Greatest hits album by Billie Piper
- Released: 8 August 2005
- Recorded: 1998–2000
- Genre: Pop
- Length: 59:51
- Label: EMI Gold
- Producer: Various

Billie Piper chronology
| Walk of Life (2000) | The Best of Billie (2005) |  |

= The Best of Billie =

The Best of Billie (originally known as The Very Best of Billie Piper) is a compilation album by British pop singer Billie Piper. It was released by EMI Gold on 8 August 2005 following Piper's high-profile return to the public eye in Doctor Who. The compilation contained Piper's single releases as well as B-sides. The compilation was released as a budget album in the United Kingdom, and therefore was ineligible to chart.

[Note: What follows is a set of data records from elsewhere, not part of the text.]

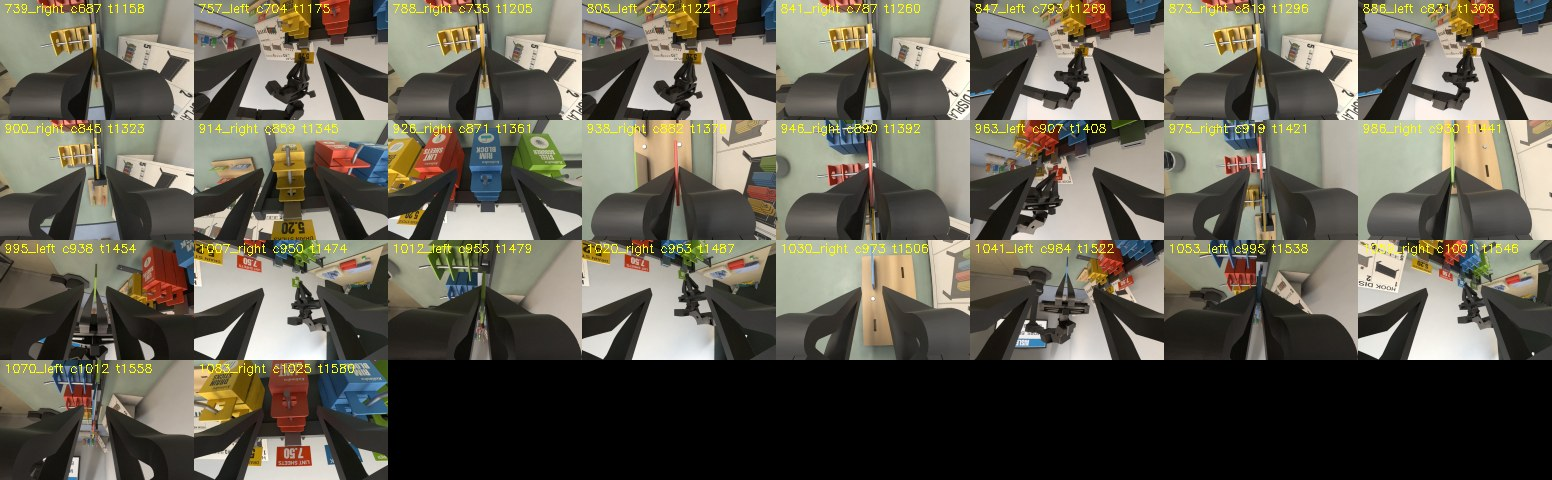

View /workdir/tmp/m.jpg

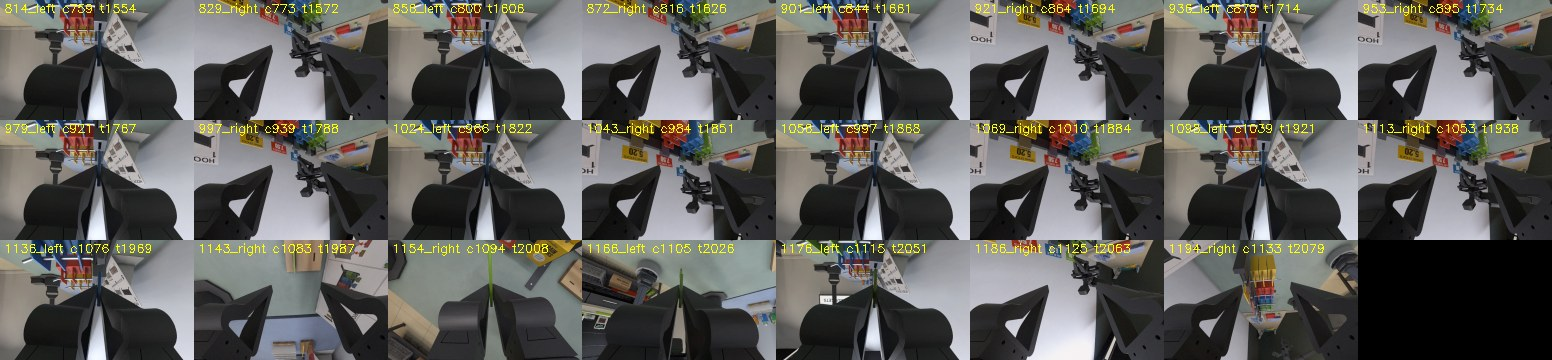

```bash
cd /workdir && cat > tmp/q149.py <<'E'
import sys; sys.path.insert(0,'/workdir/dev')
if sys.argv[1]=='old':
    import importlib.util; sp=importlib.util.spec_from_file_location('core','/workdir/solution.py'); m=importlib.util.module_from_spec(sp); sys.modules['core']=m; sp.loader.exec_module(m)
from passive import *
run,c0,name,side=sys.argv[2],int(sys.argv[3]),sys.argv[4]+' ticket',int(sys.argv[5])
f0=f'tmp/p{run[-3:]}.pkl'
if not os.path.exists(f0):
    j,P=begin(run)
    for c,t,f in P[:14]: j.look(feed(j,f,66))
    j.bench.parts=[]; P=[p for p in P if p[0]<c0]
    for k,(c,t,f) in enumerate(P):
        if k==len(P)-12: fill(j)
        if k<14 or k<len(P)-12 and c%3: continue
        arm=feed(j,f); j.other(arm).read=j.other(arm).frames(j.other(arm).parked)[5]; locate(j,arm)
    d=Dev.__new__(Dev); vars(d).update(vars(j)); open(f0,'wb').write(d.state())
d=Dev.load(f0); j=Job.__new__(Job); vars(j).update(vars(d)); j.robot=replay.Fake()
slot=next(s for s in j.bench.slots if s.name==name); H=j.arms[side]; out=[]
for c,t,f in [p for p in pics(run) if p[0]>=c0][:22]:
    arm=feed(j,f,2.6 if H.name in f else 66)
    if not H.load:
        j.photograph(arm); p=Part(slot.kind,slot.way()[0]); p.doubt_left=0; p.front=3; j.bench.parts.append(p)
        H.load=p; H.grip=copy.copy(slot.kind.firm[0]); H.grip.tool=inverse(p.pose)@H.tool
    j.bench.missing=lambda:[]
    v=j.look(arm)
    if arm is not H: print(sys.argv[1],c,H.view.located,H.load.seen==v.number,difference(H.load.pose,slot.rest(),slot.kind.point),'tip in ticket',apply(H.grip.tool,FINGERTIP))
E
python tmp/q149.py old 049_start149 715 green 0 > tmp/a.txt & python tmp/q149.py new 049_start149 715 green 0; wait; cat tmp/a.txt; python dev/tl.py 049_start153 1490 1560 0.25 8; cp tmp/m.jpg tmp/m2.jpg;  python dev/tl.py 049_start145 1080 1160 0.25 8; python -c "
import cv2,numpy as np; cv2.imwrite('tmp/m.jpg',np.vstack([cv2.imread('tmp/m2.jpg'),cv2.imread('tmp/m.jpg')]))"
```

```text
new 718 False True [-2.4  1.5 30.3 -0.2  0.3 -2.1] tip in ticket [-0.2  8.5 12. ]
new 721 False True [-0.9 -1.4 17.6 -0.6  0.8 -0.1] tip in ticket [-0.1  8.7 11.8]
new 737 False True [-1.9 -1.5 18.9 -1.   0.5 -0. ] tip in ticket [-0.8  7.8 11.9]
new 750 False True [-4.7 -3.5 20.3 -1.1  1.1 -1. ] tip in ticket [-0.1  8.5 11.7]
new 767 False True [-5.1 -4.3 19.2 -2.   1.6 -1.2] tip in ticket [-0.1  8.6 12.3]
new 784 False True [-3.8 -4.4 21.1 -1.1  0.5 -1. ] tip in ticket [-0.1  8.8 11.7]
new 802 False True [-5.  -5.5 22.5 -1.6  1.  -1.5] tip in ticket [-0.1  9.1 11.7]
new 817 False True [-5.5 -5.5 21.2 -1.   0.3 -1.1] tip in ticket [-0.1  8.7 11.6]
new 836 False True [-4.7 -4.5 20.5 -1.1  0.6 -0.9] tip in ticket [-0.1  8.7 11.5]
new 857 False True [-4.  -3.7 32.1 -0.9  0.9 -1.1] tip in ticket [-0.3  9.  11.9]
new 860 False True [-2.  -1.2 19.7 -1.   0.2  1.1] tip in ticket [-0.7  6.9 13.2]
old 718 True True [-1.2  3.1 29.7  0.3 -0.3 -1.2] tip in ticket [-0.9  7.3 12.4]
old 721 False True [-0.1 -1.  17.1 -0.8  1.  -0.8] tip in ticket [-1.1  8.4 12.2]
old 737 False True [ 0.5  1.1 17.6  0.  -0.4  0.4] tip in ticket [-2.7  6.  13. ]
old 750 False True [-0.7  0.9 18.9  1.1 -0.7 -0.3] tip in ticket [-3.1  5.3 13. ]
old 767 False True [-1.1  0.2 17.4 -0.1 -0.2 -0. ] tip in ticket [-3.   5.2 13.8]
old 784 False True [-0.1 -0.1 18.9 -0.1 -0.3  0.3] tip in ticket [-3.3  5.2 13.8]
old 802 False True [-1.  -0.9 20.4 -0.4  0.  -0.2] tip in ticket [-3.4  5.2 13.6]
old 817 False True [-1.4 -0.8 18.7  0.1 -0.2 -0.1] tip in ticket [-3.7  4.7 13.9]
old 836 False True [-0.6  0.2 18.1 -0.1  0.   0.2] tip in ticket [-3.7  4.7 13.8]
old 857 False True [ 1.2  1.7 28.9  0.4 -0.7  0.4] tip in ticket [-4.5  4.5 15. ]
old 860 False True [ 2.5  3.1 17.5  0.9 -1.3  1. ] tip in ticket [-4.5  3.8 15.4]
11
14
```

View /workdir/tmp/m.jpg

However it did manage to peak at Number 41 on the UK Budget Albums Chart.

==Track listing==
1. "Because We Want To" - 3:51
2. "Girlfriend" - 3:53
3. "She Wants You" - 3:41
4. "Party on the Phone" - 4:12
5. "The Tide Is High" - 3:08
6. "Honey to the Bee" - 5:05
7. "I Dream" - 5:34
8. "Day & Night" - 3:18
9. "Bring It On" - 3:31
10. "Promises" - 3:32
11. "Something Deep Inside" - 3:23
12. "First Love" - 3:41
13. "G.H.E.T.T.O.U.T." - 4:21
14. "Caress the Gold" - 4:58
15. "Walk of Life" - 3:50

Tracks 1–4, 6 and 7 taken from the album Honey to the B.

Tracks 5, 8–11, and 15 taken from the album Walk of Life.

Track 12 taken from the "Something Deep Inside" single and Walk of Life (Japan Edition).

Track 13 taken from the "Because We Want To" single.

Track 14 taken from the "Walk of Life" single.